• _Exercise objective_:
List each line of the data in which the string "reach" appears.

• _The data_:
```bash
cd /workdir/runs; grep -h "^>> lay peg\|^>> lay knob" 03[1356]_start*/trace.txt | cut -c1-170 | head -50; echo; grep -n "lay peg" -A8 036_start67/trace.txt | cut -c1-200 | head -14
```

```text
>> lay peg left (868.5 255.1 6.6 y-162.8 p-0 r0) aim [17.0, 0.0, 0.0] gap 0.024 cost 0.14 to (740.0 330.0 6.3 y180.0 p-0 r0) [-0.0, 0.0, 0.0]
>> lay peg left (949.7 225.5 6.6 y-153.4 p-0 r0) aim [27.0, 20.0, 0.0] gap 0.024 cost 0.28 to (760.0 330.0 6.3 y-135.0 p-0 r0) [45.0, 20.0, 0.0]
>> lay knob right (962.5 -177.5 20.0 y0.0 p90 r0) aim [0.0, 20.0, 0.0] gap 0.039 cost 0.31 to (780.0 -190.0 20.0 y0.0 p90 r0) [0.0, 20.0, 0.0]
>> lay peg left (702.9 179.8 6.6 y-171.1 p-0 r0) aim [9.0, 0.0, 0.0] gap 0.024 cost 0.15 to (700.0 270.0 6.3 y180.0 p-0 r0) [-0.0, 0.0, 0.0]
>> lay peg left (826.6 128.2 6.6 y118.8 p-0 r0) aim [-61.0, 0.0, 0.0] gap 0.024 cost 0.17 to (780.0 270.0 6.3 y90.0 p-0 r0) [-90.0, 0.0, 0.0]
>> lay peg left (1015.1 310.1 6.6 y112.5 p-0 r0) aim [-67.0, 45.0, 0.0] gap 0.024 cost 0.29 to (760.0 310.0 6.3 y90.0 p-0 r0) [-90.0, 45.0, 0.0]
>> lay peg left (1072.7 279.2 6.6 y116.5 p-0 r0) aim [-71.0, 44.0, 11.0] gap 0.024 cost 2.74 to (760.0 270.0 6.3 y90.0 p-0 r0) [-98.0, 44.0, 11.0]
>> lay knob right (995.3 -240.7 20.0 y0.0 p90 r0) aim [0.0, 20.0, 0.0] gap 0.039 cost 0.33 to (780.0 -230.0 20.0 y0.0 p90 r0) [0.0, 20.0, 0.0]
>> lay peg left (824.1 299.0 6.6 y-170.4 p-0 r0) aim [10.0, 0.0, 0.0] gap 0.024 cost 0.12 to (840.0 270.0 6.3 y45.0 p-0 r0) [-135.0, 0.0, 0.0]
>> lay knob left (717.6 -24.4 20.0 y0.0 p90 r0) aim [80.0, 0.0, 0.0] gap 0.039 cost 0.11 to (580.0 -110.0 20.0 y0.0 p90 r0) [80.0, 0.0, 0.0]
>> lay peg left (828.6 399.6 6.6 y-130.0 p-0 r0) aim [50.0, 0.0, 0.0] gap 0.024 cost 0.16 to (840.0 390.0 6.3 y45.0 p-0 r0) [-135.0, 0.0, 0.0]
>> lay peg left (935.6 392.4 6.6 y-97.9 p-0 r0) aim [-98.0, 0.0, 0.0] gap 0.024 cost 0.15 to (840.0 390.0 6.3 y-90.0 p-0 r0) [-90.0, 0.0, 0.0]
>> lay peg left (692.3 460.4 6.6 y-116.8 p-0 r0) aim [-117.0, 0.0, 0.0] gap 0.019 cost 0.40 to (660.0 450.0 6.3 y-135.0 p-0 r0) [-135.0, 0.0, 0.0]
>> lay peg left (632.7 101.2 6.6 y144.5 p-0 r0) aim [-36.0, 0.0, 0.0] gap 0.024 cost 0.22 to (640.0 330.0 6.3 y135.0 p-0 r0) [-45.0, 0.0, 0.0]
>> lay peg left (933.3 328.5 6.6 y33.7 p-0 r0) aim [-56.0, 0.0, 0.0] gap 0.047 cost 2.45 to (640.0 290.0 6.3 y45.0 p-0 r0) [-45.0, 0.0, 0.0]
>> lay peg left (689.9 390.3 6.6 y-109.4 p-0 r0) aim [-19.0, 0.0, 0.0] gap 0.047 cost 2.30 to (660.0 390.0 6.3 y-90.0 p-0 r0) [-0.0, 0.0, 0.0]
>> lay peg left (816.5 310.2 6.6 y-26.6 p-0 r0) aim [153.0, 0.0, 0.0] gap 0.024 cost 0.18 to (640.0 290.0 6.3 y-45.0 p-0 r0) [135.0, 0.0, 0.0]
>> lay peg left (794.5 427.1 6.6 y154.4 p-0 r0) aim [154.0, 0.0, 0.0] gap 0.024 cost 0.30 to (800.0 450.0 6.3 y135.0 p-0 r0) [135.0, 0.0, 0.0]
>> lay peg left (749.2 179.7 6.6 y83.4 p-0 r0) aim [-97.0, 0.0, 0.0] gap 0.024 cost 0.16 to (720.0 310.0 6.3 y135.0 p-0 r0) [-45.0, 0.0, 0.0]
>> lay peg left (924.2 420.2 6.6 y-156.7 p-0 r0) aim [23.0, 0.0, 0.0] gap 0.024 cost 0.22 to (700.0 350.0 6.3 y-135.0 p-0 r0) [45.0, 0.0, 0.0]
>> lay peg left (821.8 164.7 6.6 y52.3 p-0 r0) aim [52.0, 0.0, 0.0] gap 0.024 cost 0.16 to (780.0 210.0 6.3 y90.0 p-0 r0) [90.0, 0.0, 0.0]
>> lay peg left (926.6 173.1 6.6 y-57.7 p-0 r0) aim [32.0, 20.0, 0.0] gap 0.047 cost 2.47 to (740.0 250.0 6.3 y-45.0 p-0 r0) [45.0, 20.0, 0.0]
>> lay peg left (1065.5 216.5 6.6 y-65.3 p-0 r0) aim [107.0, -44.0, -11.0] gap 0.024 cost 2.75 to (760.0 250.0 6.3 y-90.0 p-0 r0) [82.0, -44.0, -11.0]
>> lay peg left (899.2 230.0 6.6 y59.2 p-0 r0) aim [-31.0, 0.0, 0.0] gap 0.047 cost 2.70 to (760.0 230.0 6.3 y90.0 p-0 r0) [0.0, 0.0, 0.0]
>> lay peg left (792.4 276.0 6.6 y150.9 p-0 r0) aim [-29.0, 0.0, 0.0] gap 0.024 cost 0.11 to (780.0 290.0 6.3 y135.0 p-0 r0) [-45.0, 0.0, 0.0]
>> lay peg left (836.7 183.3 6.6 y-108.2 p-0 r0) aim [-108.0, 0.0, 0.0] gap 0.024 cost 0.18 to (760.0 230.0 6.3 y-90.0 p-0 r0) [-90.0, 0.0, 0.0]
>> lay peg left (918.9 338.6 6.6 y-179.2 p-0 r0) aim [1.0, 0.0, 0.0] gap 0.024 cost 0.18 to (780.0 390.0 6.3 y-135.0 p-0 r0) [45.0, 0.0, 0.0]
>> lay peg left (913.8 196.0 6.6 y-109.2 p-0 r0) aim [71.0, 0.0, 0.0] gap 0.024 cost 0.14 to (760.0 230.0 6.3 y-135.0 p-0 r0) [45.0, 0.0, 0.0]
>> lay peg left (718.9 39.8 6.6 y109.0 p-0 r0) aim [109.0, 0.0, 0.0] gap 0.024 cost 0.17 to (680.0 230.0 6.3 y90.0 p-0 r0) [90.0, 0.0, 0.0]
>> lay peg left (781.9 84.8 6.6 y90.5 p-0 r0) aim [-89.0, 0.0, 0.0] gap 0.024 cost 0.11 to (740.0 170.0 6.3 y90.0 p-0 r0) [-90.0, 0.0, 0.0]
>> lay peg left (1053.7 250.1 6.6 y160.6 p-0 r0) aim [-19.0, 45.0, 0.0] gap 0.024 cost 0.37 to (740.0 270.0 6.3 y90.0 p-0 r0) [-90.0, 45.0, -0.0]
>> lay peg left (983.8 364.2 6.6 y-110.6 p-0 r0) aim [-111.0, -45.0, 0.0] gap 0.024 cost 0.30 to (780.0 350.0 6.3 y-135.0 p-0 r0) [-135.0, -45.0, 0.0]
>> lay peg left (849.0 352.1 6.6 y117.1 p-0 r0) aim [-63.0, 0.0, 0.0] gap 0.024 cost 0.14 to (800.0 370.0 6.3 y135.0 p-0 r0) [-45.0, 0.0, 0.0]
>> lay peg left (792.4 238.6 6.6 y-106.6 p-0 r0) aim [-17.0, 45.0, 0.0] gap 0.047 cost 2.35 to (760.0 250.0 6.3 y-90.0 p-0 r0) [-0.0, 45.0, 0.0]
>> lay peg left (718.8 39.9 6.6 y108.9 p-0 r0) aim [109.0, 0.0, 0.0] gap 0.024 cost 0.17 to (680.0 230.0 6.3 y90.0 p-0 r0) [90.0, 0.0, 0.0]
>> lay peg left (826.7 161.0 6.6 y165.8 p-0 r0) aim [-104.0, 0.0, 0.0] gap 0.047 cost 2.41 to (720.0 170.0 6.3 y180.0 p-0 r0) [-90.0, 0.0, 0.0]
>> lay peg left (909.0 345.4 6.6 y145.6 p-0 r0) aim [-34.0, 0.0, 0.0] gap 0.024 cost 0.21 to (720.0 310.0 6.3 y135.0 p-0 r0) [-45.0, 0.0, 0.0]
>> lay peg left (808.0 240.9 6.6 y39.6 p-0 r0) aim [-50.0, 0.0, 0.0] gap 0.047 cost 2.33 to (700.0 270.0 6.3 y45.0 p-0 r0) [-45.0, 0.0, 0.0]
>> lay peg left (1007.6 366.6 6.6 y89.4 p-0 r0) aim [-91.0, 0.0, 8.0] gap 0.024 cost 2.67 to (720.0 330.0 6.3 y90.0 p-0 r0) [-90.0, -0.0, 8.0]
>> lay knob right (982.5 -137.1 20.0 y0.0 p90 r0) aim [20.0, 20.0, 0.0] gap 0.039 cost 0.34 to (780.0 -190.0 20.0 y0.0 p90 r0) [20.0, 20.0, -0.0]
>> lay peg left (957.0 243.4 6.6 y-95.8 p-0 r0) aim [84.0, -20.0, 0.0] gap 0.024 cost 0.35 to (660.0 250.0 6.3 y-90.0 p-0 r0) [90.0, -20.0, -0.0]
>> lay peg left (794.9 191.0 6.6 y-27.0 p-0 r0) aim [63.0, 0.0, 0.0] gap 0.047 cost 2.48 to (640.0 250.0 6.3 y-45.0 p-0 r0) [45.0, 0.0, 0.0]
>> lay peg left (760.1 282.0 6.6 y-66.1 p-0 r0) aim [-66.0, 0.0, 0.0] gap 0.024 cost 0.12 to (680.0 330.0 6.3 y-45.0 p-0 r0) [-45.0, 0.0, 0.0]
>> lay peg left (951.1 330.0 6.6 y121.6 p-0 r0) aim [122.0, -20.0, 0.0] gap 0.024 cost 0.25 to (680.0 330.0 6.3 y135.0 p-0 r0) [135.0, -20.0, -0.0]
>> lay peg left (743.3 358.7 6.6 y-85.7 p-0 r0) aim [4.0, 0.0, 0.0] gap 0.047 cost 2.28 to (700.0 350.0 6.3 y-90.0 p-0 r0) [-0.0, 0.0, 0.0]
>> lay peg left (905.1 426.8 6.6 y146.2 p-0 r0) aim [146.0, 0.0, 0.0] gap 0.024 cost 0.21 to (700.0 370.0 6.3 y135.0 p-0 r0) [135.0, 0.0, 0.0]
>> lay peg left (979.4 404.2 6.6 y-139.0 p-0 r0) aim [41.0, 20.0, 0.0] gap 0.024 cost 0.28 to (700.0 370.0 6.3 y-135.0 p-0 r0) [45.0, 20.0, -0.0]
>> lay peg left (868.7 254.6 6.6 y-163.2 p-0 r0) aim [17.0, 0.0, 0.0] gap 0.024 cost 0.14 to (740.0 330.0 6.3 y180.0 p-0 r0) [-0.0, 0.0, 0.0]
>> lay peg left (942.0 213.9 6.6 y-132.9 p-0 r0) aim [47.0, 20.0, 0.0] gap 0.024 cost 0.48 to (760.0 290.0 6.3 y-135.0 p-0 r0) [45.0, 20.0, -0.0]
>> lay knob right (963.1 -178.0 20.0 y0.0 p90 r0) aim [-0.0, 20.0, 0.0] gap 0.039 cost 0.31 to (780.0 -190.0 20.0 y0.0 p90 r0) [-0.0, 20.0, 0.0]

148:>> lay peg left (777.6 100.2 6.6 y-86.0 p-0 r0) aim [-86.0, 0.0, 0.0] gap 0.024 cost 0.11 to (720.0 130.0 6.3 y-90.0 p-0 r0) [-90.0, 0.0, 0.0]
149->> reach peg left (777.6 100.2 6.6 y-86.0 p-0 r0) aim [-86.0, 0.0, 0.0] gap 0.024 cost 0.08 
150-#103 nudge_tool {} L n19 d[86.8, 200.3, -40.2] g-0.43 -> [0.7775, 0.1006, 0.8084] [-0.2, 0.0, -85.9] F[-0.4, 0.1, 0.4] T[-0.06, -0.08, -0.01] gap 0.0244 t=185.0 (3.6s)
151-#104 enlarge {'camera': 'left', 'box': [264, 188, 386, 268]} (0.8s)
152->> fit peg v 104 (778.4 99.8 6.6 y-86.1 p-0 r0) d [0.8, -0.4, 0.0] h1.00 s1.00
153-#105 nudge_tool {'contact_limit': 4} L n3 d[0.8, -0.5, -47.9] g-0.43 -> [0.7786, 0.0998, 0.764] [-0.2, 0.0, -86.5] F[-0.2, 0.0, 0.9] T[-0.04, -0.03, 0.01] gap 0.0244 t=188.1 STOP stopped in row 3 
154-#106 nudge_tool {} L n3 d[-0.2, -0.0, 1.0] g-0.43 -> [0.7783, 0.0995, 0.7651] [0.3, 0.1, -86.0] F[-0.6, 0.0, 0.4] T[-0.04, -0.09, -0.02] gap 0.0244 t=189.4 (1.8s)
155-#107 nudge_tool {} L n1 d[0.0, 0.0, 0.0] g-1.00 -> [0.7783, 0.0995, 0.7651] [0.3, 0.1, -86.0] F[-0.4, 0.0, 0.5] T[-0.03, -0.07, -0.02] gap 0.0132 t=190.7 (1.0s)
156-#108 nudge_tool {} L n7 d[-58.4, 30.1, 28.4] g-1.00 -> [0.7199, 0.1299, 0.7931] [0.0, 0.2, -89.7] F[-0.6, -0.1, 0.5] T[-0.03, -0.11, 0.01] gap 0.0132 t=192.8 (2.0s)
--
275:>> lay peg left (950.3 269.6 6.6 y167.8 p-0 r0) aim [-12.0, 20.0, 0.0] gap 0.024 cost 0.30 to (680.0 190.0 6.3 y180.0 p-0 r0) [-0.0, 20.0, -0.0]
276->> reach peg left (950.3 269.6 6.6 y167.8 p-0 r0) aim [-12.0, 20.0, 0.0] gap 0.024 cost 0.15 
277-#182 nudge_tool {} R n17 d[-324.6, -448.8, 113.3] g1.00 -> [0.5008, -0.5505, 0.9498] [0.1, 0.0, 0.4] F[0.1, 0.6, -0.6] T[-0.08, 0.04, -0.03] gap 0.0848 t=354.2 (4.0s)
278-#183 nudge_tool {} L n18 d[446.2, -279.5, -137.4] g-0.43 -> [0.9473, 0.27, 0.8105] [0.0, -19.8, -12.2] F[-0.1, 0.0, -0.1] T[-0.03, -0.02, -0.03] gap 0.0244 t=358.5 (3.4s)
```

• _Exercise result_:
149->> reach peg left (777.6 100.2 6.6 y-86.0 p-0 r0) aim [-86.0, 0.0, 0.0] gap 0.024 cost 0.08 
276->> reach peg left (950.3 269.6 6.6 y167.8 p-0 r0) aim [-12.0, 20.0, 0.0] gap 0.024 cost 0.15 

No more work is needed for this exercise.